Revision C.01 optimizes shared-memory parallel (SMP) execution. It reduces communication overhead across large multi-core processors, ensuring better scaling for high-core-count AMD EPYC and Intel Xeon servers. 2. Algorithmic Stability and Bug Fixes
Since "interesting" is subjective, I have curated a few different types of blog posts and resources regarding . Depending on whether you are looking for technical deep-dives, practical tutorials, or performance benchmarks, one of these will likely suit your needs.
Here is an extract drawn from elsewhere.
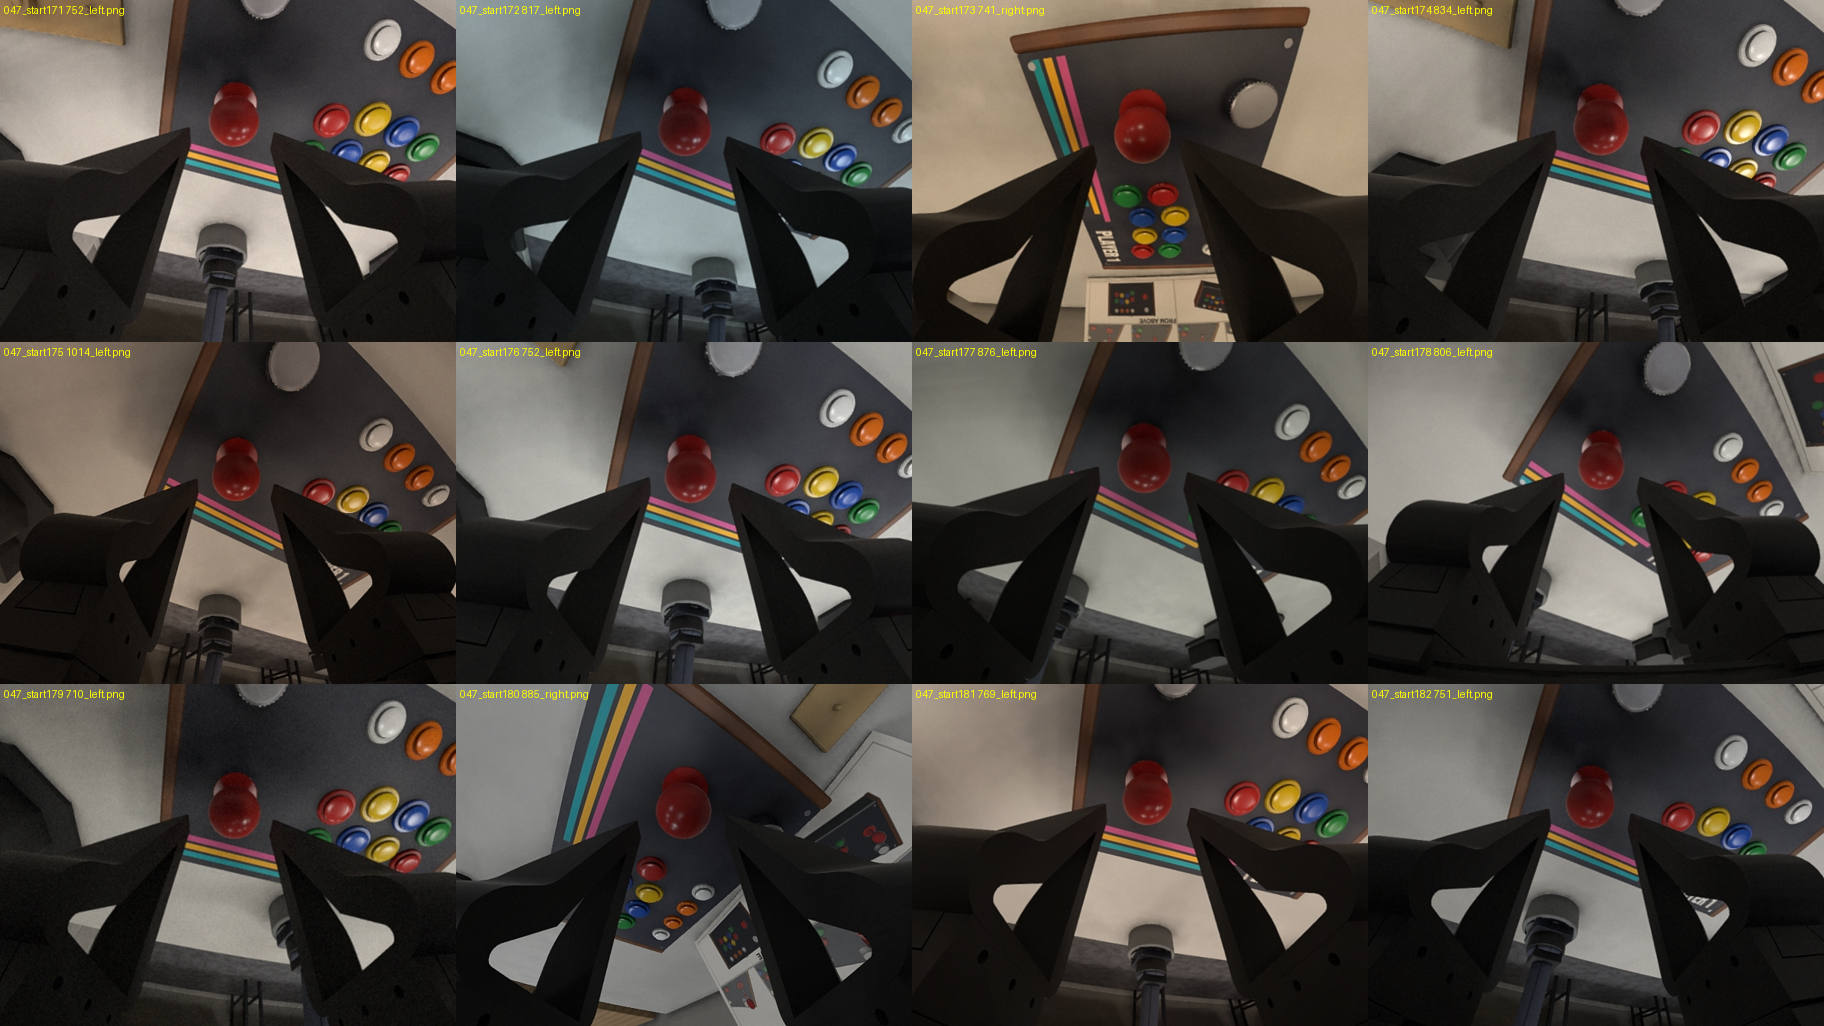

Revision C.01 builds upon the core foundation of Gaussian 16 by focusing on software stability, algorithm refinement, and hardware efficiency. 1. Enhanced Parallel Processing gaussian 16 revision c.01
She fed the molecule into Gaussian the way a sculptor feeds stone to a blade—careful, deliberate, listening for the faintest voice. The first runs failed: oscillating geometries, near-degenerate states that refused to separate, messages that spoke of basis sets that were near the edge of sanity. The program’s output was an honest transcript of the molecule’s indecision: energies that swam, frequencies that flickered between real and imaginary. Mira adjusted, pruned, reconfigured. She iterated until the console’s green cursor was less a command prompt and more a heartbeat.
Rev C.01 shows significantly better scalability above 16 cores due to improved Fock matrix construction and grid distribution. Revision C
Rev C.01 corrects an oscillator strength bug present in Rev A.02 for PCM/TD-DFT.
You can also configure default memory and CPU cores in a Default.Route file. Algorithmic Stability and Bug Fixes Since "interesting" is
Faster methods for calculating excited states of larger systems.
: Optimized for x86_64 architectures (Red Hat Enterprise Linux, CentOS, Ubuntu).